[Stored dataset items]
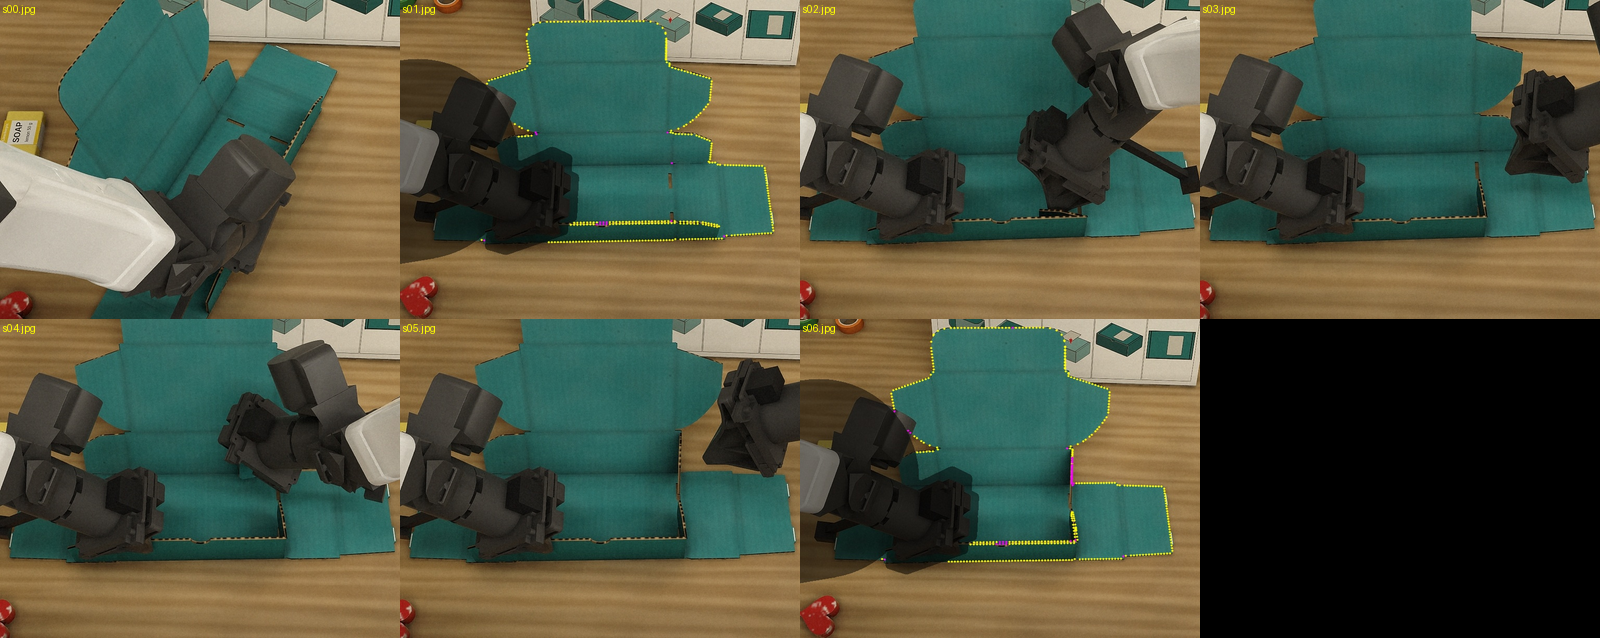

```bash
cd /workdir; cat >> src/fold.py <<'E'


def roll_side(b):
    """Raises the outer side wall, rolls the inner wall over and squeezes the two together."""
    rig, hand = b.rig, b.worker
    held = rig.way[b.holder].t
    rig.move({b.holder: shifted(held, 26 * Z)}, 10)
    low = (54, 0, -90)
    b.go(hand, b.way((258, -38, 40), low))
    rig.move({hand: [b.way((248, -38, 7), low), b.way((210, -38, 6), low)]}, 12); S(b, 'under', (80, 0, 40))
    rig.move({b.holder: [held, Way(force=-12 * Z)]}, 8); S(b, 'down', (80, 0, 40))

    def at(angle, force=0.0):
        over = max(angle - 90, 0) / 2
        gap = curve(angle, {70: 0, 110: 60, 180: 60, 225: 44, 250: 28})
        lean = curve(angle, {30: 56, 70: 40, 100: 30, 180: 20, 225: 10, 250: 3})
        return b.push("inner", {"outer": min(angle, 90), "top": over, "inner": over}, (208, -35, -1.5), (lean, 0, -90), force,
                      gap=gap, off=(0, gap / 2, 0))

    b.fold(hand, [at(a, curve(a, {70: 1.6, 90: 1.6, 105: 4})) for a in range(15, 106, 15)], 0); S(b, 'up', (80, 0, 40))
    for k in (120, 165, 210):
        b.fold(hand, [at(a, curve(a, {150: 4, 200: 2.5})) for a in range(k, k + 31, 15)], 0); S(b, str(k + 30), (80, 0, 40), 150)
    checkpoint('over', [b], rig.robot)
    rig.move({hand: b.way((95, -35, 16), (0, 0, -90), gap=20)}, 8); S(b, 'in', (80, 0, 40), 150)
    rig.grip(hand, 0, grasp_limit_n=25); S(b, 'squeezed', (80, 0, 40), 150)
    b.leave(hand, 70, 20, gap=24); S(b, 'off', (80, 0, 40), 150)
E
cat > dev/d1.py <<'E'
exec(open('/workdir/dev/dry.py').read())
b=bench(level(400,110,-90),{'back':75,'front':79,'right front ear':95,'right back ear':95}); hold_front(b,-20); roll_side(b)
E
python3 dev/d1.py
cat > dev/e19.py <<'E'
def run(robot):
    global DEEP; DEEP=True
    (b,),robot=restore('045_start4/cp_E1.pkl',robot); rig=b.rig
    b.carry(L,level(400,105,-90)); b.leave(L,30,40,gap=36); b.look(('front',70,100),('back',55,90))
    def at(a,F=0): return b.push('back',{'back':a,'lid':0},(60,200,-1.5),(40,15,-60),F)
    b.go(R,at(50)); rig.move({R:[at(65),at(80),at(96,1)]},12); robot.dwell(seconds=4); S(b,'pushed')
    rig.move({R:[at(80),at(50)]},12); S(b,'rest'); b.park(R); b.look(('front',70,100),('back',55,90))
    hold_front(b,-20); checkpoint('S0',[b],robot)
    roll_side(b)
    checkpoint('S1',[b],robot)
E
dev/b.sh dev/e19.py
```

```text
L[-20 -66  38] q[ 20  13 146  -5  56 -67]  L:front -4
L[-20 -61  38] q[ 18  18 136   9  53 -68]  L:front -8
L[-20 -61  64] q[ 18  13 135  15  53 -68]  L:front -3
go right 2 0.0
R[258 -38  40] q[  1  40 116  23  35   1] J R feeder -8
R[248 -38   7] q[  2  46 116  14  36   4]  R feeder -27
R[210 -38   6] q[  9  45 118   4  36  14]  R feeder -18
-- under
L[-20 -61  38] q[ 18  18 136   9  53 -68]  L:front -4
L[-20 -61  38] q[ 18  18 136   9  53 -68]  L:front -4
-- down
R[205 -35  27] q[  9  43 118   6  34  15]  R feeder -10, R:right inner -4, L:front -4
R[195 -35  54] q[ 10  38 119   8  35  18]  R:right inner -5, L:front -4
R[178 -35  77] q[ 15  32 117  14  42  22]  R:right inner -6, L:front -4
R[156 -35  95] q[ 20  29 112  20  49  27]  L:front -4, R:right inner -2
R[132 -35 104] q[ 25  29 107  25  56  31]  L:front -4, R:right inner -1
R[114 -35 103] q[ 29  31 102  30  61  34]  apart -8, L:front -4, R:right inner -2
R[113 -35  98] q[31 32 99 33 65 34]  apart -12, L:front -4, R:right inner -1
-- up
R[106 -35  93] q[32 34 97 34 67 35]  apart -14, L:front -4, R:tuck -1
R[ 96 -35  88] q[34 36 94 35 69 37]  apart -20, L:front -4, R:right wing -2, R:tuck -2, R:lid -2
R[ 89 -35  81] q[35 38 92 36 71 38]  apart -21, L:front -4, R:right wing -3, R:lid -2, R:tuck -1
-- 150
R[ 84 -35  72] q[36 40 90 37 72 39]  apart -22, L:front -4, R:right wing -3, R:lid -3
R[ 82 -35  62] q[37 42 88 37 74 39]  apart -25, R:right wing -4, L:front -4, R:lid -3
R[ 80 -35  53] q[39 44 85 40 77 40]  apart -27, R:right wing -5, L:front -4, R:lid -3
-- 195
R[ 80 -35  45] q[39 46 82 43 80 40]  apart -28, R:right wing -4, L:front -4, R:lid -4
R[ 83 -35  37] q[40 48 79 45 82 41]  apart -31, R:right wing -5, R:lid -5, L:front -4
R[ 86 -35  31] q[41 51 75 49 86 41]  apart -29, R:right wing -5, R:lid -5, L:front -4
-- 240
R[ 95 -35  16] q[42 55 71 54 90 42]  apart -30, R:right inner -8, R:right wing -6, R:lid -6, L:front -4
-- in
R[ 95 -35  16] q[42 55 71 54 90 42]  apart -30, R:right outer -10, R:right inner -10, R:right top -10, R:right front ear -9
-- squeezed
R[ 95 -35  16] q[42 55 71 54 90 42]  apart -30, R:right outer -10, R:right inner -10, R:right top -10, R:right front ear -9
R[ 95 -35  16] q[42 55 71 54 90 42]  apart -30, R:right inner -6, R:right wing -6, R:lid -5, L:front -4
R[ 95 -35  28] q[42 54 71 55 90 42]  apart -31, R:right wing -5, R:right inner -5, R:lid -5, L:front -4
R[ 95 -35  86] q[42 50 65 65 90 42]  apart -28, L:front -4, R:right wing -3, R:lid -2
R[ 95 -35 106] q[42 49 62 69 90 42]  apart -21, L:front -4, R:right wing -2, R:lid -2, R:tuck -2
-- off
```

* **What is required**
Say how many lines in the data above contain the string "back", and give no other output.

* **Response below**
4